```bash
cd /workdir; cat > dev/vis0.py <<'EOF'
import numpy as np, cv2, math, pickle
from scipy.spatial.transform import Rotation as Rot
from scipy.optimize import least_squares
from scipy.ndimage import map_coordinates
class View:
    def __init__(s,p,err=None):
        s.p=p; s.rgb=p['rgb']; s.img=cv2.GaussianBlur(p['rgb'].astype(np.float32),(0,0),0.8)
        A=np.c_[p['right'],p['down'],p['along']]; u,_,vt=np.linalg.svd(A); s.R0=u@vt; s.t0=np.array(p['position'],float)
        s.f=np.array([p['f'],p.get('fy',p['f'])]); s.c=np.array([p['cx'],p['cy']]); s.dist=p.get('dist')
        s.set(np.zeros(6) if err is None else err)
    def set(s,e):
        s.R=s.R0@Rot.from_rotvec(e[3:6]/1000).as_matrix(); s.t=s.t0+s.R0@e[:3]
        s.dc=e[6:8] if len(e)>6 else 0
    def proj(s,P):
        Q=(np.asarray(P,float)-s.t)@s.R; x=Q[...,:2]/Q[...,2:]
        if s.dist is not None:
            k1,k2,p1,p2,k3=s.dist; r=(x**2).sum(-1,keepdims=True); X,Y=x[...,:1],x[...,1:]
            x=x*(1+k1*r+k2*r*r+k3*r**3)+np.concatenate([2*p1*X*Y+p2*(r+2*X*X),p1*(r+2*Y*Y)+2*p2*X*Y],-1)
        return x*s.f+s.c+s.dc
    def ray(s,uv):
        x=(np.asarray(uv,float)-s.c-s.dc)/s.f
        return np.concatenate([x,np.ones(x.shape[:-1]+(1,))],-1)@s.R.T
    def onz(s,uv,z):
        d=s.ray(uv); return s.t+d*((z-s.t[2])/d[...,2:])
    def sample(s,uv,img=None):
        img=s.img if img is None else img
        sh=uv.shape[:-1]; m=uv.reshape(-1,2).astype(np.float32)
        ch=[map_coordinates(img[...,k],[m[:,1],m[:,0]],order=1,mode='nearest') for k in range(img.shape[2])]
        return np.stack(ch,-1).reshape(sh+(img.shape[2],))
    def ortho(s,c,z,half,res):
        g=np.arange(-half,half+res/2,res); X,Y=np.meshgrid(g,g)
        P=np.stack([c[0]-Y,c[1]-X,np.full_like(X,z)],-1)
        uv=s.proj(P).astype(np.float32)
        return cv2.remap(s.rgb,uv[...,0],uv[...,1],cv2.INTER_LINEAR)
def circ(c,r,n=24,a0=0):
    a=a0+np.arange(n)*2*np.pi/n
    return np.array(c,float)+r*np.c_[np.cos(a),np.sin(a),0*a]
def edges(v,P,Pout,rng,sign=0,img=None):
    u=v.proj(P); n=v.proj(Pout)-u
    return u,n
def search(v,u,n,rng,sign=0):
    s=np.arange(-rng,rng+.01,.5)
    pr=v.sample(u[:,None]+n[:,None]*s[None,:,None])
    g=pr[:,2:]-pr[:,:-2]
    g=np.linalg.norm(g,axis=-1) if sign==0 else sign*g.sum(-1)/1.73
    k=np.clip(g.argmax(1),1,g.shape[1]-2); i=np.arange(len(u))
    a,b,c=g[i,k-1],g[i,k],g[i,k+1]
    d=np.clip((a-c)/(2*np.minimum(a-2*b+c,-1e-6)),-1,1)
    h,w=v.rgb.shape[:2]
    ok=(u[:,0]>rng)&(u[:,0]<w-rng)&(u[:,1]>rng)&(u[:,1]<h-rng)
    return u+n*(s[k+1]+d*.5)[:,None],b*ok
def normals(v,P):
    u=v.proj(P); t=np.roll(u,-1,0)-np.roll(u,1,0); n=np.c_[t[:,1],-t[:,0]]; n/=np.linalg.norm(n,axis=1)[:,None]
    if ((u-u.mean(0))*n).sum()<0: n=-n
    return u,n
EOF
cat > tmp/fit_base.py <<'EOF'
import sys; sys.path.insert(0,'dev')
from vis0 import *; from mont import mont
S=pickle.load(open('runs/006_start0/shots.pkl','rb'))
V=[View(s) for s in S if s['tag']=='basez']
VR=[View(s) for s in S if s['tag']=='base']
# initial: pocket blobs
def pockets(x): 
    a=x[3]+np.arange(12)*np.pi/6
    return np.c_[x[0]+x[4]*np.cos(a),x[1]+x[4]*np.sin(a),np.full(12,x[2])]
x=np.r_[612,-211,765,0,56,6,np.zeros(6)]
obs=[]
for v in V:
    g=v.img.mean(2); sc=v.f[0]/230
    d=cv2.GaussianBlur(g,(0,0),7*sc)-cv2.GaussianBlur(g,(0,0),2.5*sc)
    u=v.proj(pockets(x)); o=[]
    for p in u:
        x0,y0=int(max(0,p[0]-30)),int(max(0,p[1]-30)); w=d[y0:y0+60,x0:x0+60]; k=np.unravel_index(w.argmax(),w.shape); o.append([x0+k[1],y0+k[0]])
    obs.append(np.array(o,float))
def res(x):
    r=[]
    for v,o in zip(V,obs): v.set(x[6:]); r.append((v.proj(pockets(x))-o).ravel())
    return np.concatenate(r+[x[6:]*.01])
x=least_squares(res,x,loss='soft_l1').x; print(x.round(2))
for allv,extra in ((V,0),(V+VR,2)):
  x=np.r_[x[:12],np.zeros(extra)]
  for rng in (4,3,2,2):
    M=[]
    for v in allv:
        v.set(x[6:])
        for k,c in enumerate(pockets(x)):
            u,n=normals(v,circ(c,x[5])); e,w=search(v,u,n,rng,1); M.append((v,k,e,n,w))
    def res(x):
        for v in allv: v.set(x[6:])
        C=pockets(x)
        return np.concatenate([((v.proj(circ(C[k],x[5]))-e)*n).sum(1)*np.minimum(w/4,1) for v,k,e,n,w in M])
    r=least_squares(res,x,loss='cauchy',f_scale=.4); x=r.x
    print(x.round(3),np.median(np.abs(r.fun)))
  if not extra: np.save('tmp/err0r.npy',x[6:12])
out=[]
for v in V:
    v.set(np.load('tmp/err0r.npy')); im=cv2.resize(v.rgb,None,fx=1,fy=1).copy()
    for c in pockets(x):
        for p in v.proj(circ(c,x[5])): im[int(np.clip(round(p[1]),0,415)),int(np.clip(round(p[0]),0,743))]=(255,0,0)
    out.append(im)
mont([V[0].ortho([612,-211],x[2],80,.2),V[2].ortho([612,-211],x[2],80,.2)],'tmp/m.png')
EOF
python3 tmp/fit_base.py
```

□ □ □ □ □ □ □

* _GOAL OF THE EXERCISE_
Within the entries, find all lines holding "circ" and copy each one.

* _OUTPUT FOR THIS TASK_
def circ(c,r,n=24,a0=0):
            u,n=normals(v,circ(c,x[5])); e,w=search(v,u,n,rng,1); M.append((v,k,e,n,w))
        return np.concatenate([((v.proj(circ(C[k],x[5]))-e)*n).sum(1)*np.minimum(w/4,1) for v,k,e,n,w in M])
        for p in v.proj(circ(c,x[5])): im[int(np.clip(round(p[1]),0,415)),int(np.clip(round(p[0]),0,743))]=(255,0,0)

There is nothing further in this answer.